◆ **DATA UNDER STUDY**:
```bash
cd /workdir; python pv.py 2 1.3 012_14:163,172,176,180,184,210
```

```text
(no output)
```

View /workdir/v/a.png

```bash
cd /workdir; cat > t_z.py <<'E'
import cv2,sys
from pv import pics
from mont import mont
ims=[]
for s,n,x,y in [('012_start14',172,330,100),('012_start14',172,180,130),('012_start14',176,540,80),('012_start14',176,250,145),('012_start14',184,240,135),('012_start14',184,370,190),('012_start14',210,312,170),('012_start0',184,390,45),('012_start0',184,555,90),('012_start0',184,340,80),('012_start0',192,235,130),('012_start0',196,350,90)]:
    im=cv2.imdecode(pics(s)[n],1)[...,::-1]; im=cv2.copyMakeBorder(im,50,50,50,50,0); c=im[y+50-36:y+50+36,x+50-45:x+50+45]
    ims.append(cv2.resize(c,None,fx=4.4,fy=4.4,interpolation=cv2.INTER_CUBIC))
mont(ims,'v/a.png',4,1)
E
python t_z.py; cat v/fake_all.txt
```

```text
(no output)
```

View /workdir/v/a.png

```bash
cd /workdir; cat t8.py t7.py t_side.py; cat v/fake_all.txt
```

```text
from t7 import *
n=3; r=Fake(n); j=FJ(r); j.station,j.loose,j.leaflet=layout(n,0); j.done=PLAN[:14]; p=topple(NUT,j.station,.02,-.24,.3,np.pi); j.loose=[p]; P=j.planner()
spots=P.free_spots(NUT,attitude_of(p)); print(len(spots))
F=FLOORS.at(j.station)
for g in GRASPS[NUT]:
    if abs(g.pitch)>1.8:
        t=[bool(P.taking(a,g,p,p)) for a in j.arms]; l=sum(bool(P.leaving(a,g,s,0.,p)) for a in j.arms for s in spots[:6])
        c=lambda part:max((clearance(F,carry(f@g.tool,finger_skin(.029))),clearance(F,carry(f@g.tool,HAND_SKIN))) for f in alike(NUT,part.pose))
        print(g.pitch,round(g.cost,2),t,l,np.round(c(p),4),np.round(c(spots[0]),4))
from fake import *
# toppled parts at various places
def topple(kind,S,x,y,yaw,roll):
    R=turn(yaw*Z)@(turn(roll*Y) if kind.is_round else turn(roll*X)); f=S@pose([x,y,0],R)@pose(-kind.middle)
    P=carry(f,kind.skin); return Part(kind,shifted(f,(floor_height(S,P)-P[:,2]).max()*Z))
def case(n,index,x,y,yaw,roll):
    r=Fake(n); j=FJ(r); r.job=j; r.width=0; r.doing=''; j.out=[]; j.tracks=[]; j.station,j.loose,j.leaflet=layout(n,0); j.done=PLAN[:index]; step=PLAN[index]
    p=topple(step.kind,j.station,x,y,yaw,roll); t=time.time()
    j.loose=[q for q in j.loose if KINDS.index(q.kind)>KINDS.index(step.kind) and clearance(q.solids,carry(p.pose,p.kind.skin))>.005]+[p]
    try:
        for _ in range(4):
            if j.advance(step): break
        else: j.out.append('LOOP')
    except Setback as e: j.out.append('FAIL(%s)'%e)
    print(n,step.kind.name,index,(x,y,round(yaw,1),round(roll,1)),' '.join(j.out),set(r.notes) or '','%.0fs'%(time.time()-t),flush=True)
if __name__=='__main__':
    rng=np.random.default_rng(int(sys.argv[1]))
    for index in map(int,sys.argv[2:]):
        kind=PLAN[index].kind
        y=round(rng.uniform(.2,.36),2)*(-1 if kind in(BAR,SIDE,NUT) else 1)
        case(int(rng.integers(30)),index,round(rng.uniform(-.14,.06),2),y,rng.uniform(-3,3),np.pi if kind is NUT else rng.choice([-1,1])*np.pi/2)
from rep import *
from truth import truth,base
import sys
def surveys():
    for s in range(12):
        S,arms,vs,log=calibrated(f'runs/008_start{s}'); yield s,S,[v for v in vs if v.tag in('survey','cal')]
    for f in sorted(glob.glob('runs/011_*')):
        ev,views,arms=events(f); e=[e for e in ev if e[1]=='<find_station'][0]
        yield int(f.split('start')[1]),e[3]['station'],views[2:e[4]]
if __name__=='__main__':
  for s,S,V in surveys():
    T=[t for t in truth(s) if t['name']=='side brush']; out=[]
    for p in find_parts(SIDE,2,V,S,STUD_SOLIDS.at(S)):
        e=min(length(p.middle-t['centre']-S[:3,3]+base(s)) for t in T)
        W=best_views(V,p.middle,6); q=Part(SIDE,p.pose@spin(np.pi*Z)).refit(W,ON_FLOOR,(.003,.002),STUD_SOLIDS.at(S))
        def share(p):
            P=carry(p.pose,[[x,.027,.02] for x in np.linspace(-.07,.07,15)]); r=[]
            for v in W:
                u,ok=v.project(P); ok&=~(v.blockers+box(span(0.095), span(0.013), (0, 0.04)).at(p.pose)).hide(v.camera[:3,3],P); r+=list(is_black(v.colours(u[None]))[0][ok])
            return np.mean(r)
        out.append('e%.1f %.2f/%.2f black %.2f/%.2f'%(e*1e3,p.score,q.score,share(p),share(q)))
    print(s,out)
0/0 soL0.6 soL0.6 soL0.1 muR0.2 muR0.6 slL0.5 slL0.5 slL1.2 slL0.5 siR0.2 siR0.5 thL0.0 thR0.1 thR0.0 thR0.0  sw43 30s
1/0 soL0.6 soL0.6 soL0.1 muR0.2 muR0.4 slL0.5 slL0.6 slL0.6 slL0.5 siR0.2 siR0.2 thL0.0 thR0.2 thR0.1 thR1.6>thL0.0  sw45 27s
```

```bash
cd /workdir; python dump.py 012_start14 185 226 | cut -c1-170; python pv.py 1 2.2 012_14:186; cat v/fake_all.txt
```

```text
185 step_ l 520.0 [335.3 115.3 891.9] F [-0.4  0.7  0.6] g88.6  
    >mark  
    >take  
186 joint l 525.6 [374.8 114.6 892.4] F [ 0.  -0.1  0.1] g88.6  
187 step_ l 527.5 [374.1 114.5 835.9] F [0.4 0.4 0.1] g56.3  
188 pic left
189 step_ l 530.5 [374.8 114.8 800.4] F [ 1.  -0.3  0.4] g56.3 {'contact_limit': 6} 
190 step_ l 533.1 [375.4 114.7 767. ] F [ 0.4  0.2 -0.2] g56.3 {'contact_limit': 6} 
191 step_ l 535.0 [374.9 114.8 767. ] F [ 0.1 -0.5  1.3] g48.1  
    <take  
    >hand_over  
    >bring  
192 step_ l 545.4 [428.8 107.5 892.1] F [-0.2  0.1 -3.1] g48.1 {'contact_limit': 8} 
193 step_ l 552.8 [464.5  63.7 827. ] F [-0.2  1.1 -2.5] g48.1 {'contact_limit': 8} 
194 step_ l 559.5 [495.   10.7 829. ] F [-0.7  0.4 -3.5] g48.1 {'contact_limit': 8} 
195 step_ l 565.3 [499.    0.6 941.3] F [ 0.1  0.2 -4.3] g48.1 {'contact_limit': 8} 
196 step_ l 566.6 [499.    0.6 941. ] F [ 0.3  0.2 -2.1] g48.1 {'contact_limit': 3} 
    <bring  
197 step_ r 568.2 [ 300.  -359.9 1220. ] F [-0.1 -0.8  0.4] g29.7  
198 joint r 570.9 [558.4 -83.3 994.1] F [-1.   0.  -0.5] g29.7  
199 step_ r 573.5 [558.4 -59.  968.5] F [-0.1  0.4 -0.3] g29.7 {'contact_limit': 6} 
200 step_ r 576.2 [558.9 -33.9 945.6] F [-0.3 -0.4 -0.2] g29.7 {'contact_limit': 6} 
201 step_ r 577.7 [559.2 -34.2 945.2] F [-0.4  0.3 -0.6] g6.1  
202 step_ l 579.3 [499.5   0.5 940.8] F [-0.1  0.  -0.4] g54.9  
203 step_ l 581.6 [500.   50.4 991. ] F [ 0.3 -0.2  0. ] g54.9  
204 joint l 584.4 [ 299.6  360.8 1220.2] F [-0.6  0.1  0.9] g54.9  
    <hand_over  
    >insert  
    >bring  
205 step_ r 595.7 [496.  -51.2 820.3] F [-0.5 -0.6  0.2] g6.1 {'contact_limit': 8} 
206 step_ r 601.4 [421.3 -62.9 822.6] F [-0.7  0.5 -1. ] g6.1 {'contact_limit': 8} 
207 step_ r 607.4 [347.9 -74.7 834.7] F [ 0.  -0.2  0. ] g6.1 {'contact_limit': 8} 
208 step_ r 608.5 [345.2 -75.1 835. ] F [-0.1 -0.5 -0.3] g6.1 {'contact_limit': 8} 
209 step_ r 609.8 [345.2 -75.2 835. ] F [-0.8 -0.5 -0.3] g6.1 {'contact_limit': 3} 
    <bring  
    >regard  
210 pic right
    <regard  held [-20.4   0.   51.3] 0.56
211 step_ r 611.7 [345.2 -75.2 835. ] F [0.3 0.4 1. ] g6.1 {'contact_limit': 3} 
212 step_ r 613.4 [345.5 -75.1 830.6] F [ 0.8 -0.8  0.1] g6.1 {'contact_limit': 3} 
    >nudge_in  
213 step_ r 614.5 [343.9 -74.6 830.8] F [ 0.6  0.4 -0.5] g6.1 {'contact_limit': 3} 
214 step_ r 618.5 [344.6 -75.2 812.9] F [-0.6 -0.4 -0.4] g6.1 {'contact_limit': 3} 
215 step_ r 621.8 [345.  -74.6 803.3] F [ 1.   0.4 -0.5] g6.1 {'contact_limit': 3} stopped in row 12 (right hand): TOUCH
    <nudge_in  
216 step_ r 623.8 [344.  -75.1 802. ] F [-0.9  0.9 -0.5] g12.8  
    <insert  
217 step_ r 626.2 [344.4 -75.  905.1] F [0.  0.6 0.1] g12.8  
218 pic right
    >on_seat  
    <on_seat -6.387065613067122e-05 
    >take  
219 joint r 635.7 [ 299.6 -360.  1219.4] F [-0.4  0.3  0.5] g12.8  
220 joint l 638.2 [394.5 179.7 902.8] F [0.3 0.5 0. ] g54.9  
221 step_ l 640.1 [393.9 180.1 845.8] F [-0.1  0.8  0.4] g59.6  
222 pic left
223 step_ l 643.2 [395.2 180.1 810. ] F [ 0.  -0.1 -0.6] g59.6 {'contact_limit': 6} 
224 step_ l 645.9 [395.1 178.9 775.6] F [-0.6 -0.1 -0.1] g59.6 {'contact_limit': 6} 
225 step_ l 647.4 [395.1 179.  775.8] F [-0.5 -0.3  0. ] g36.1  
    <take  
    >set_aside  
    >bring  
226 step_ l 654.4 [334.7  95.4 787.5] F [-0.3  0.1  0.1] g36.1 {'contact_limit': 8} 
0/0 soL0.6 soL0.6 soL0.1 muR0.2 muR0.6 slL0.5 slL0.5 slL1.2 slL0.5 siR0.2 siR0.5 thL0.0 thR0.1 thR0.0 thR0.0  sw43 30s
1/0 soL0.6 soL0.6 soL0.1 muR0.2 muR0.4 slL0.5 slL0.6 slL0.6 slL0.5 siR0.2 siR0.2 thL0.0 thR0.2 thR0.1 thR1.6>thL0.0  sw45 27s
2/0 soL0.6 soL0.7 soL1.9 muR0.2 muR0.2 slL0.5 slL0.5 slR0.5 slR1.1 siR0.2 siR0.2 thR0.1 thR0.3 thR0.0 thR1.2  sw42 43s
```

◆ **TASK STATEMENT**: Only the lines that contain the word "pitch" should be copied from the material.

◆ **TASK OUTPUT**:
    if abs(g.pitch)>1.8:
        print(g.pitch,round(g.cost,2),t,l,np.round(c(p),4),np.round(c(spots[0]),4))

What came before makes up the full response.